Magnetic Resonance Imaging (MRI) is the preferred diagnostic tool for visualizing the complex internal structures of the knee joint. The primary advantage of MRI is its ability to clearly depict soft tissue structures like the menisci, ligaments, tendons, and cartilage, which are often the source of injury or pain. While the final interpretation belongs to a medical professional, understanding the basics of how these images are captured and what they show can provide valuable insight into your diagnosis.
Understanding the Standard MRI Views
To create a comprehensive picture of the knee, the MRI machine captures images in three distinct planes, effectively “slicing” the joint in different directions. These views—Sagittal, Coronal, and Axial—provide the necessary context for a complete diagnosis.
The Sagittal view slices the knee from side to side, presenting a profile image useful for examining structures running front to back. The Coronal view slices the knee from front to back, appearing as if you are looking at the joint head-on.
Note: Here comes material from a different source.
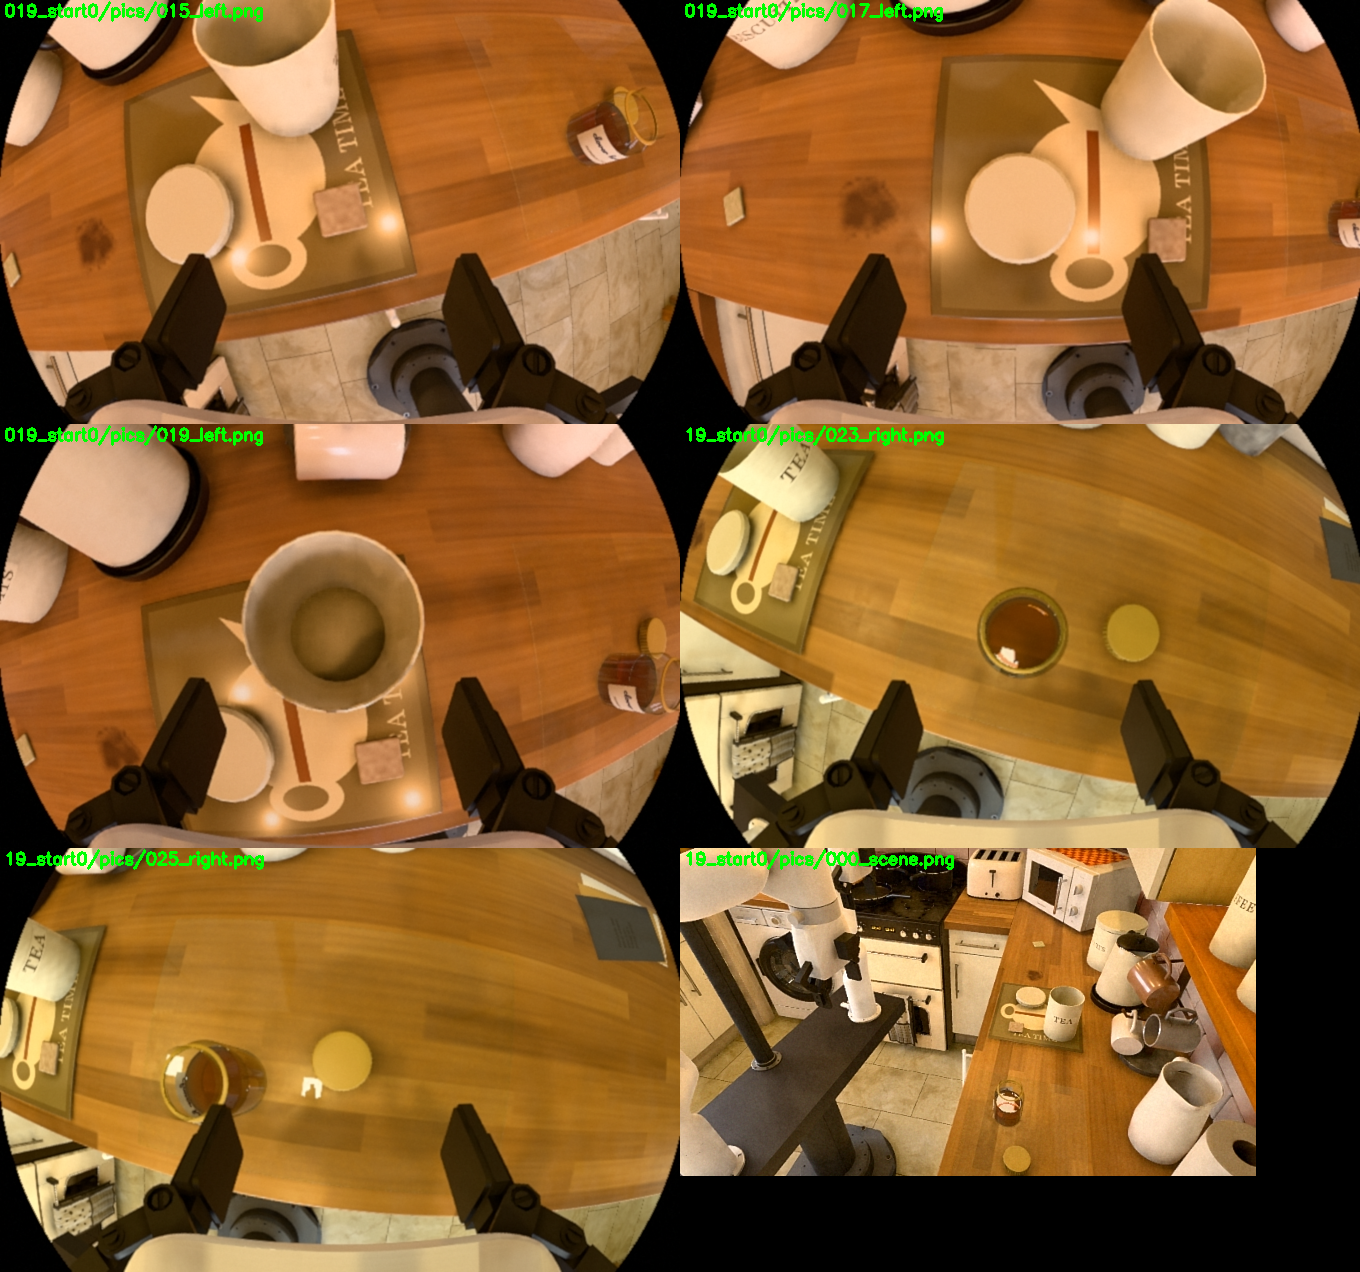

This plane is effective for assessing the relationship between the major bones and the side-stabilizing ligaments.
The Axial view creates cross-sections of the knee perpendicular to the long axis of the leg. This view is similar to looking down at a loaf of sliced bread and is helpful for evaluating the kneecap (patella) and the surrounding tendons. Because each structure has a unique appearance in all three planes, using a combination of these views ensures that no injury is obscured.
Key Components of the Knee on MRI
When examining an MRI, identifying the normal appearance of structures is the first step, using their signal intensity as a guide. Bone marrow, which is rich in fatty tissue, typically appears bright (high signal intensity) on T1-weighted images. The dense outer shell of the bone (cortex) is usually dark (low signal intensity) due to its low water content. Changes in the brightness of the marrow can indicate injury or disease.
The menisci, the C-shaped fibrocartilage pads that cushion the joint, should appear uniformly dark or low in signal intensity on all sequences. This dark appearance results from their high collagen content and tightly bound structure. In the sagittal view, the menisci often present as distinct, black bow-tie shapes between the femur and tibia. Any bright signal interrupting this uniform darkness flags potential pathology.
The major ligaments, including the Anterior Cruciate Ligament (ACL), Posterior Cruciate Ligament (PCL), and the collateral ligaments, also appear as taut, dark bands of low signal intensity. A healthy ligament should be clearly defined with uniform signal and distinct borders, confirming its integrity and tension. The ACL, for example, is best seen in the sagittal plane as a fibrous, dark structure connecting the femur to the tibia.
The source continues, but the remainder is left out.